North Korean state-sponsored cybercriminals, Russian ransomware gangs, and other criminal groups, by contrast, have pocketed billions of dollars through their theft of cryptocurrency or use of the technology as a means of demanding extortion payments from victims. Thieves stole $3.8 billion in crypto last year—much of which went to the North Korean regime—and ransomware hackers extorted close to $450 million in just the first half of 2023, according to Chainalysis.

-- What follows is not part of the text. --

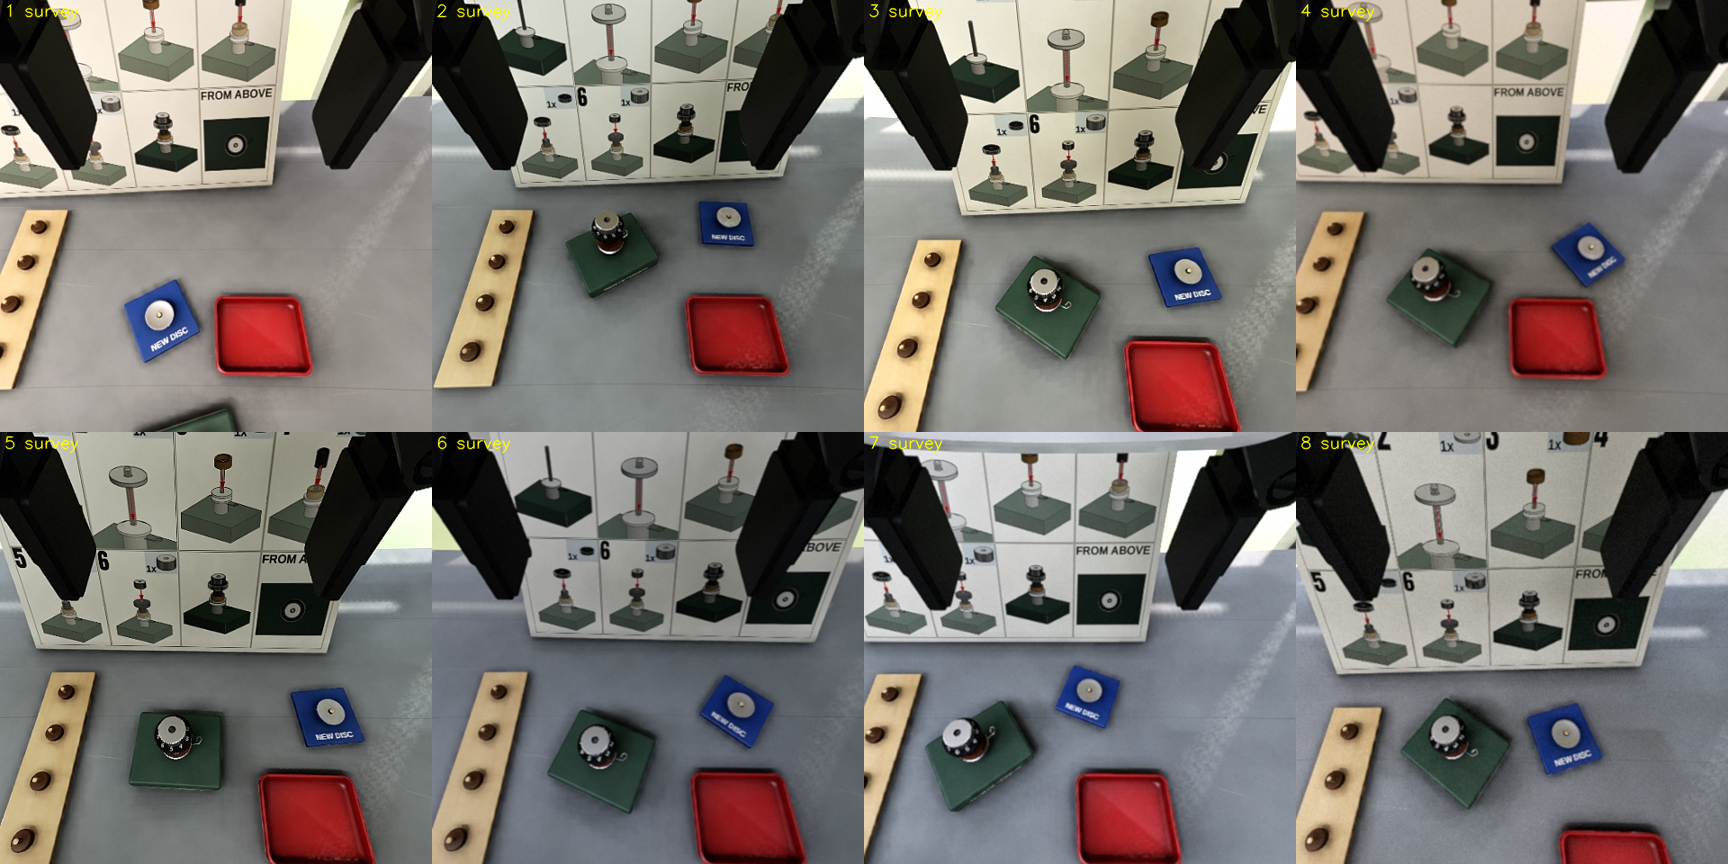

Those criminals often use cryptocurrency mixing services, funneling hundreds of millions of dollars into mixing services like ChipMixer and Sinbad.io. In fact, US law enforcement and the Treasury Department have aggressively sanctioned or shut down one mixer service after another in recent years, including Blender, TornadoCash, and Bitzlato, often citing their use in laundering the profits of those North Korean and Russian hackers.

The new FinCEN rules would be less severe than those sanctions, indictments, and busts—a new regulatory process rather than a ban—but also far wider in scope, says Jason Somensatto, Chainalysis’ head of North America public policy. “The impact can be much broader,” says Somensatto. “They can say that this applies to all mixing services that people are interacting with.”

As the Treasury doubles down on its push to cut off crypto-based money laundering—and now points to Hamas as a new impetus for that crackdown—TRM Labs’ Redbord cautions that US regulators shouldn’t go too far in censuring services that do, in some cases, offer financial privacy to legitimate users. After all, without mixers, most cryptocurrency transactions are fully public in nature. “I think the challenge for regulators is, how do we thread the needle between stopping illicit actors from using these platforms but at the same time allow regular users to enable some degree of privacy?” Redbord says. “I think the concern is that this could very much be throwing the baby out with the bathwater.”